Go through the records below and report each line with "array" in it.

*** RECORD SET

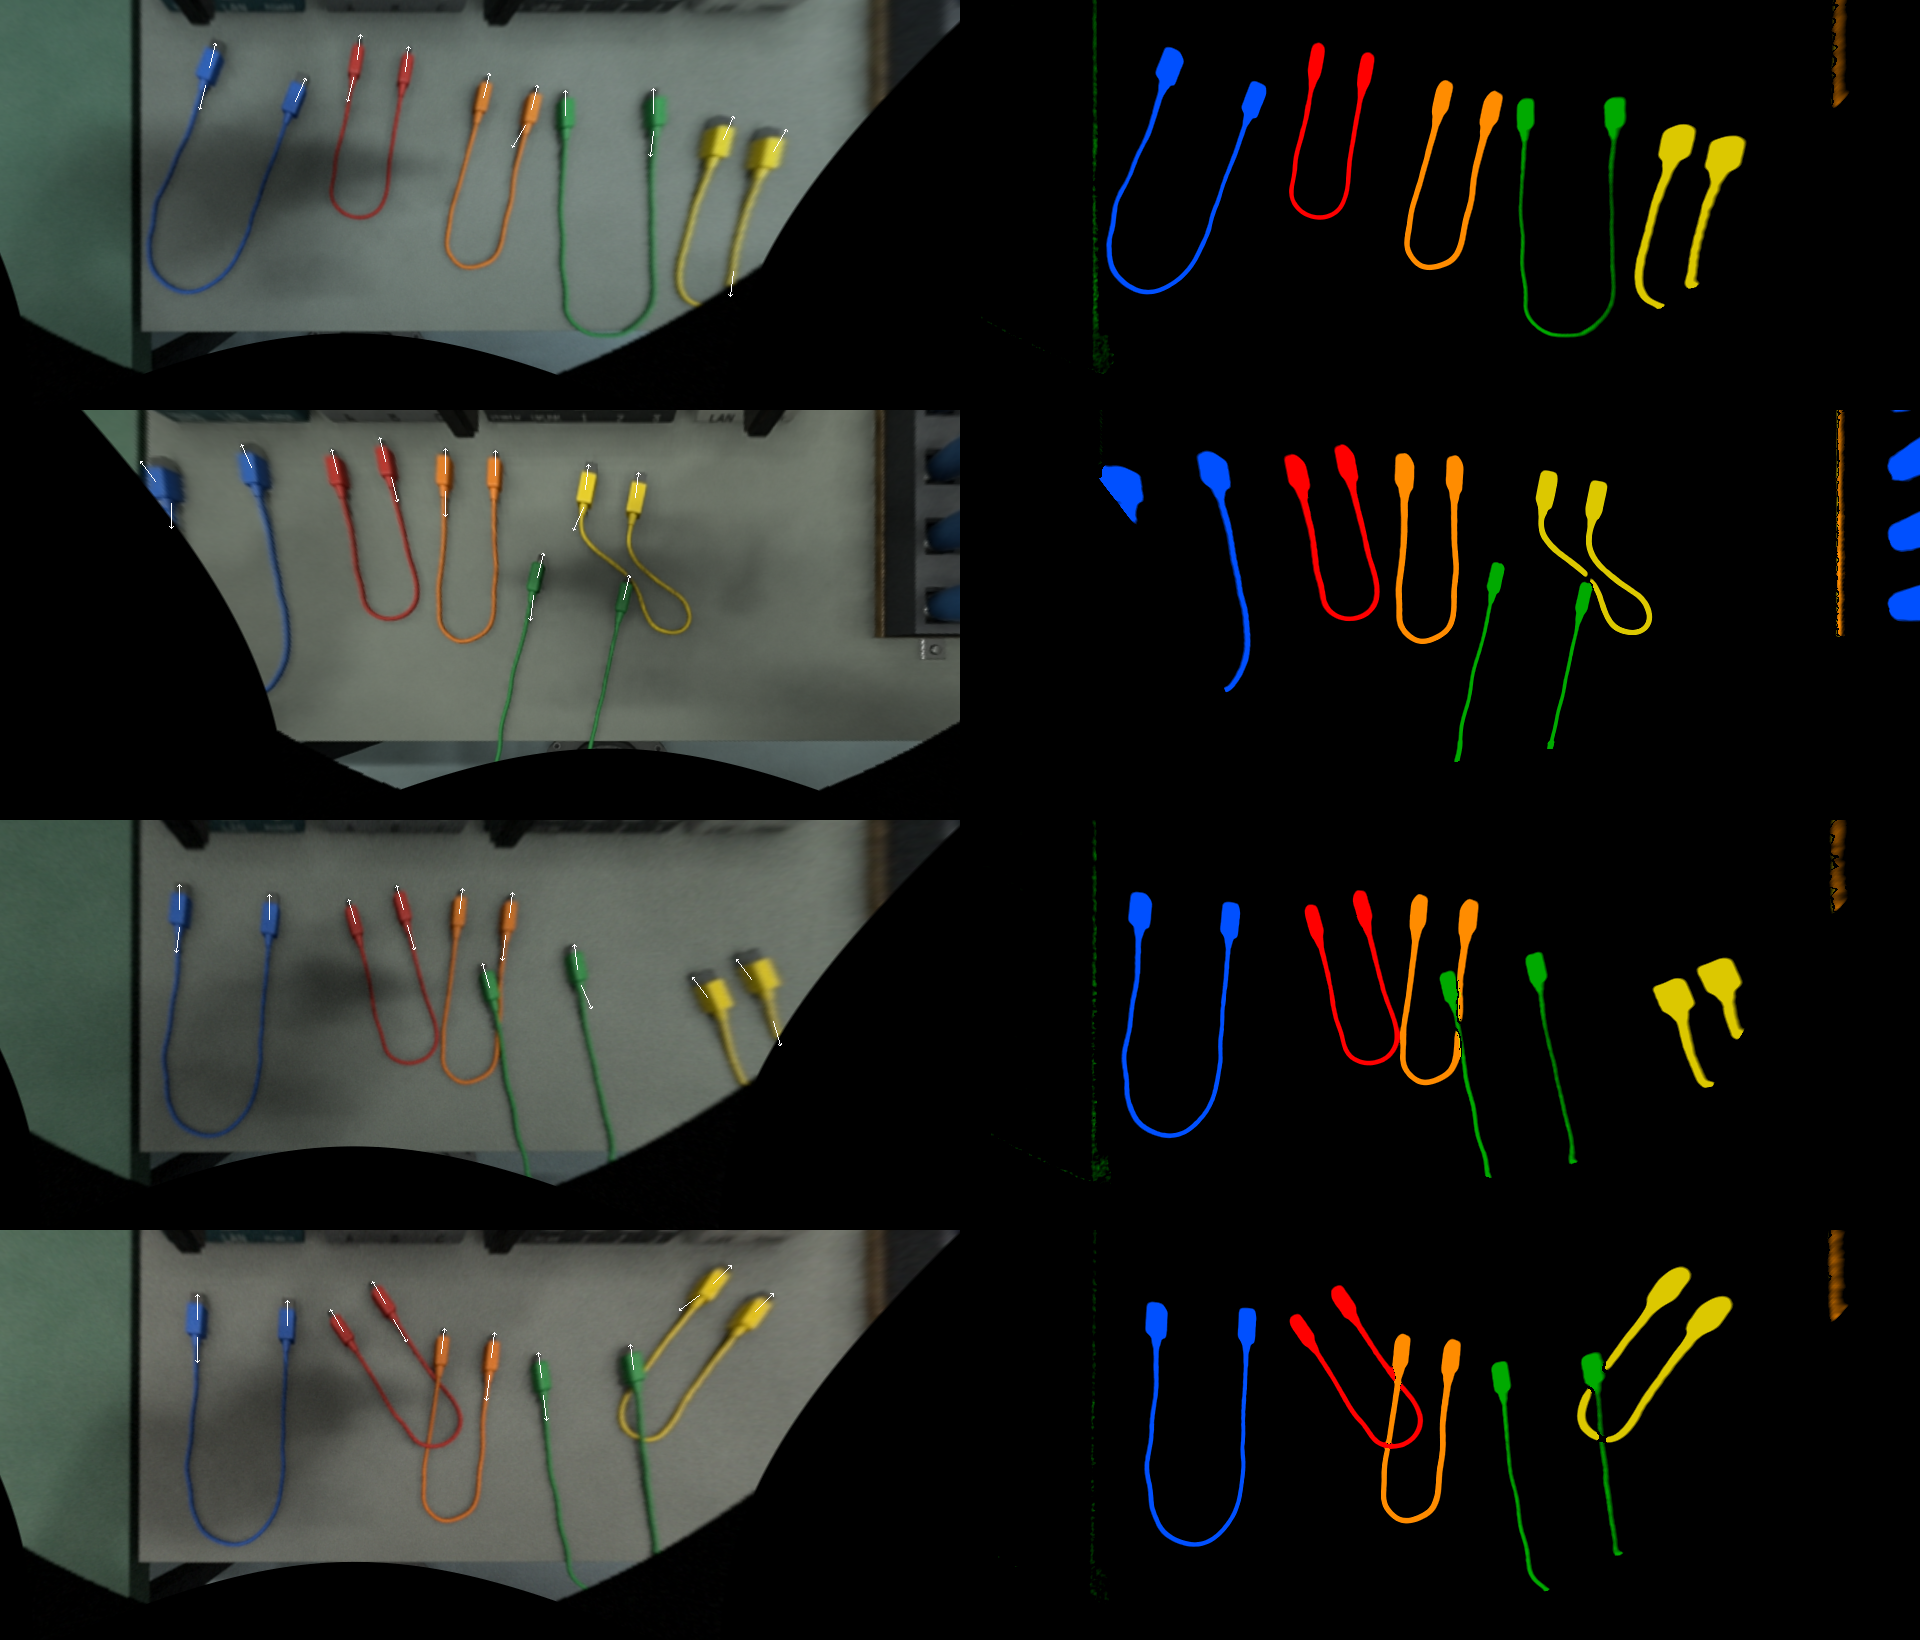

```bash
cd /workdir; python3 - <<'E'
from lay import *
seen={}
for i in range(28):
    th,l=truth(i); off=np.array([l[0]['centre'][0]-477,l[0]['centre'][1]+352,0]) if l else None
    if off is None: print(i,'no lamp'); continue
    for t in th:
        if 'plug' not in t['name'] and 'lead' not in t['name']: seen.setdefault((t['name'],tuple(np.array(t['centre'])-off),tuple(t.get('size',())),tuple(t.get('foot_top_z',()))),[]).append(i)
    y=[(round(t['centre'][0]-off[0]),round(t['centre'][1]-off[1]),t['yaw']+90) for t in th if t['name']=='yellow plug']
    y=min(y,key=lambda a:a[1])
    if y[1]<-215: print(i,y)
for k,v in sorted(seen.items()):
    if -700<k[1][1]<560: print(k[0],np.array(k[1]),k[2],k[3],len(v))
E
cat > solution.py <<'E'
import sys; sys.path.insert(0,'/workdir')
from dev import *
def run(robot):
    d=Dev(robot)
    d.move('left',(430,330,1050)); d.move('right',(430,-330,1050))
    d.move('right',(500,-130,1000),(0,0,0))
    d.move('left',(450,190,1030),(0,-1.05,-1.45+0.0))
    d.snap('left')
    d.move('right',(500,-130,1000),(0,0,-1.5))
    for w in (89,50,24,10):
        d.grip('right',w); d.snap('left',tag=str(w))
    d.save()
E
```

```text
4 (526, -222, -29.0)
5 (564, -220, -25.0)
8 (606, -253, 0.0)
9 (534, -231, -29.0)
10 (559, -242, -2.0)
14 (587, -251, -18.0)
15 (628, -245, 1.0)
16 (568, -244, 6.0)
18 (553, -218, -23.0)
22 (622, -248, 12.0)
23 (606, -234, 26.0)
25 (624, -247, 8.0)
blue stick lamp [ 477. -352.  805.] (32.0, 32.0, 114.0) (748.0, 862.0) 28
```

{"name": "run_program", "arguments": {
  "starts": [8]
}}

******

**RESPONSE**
    th,l=truth(i); off=np.array([l[0]['centre'][0]-477,l[0]['centre'][1]+352,0]) if l else None
        if 'plug' not in t['name'] and 'lead' not in t['name']: seen.setdefault((t['name'],tuple(np.array(t['centre'])-off),tuple(t.get('size',())),tuple(t.get('foot_top_z',()))),[]).append(i)
    if -700<k[1][1]<560: print(k[0],np.array(k[1]),k[2],k[3],len(v))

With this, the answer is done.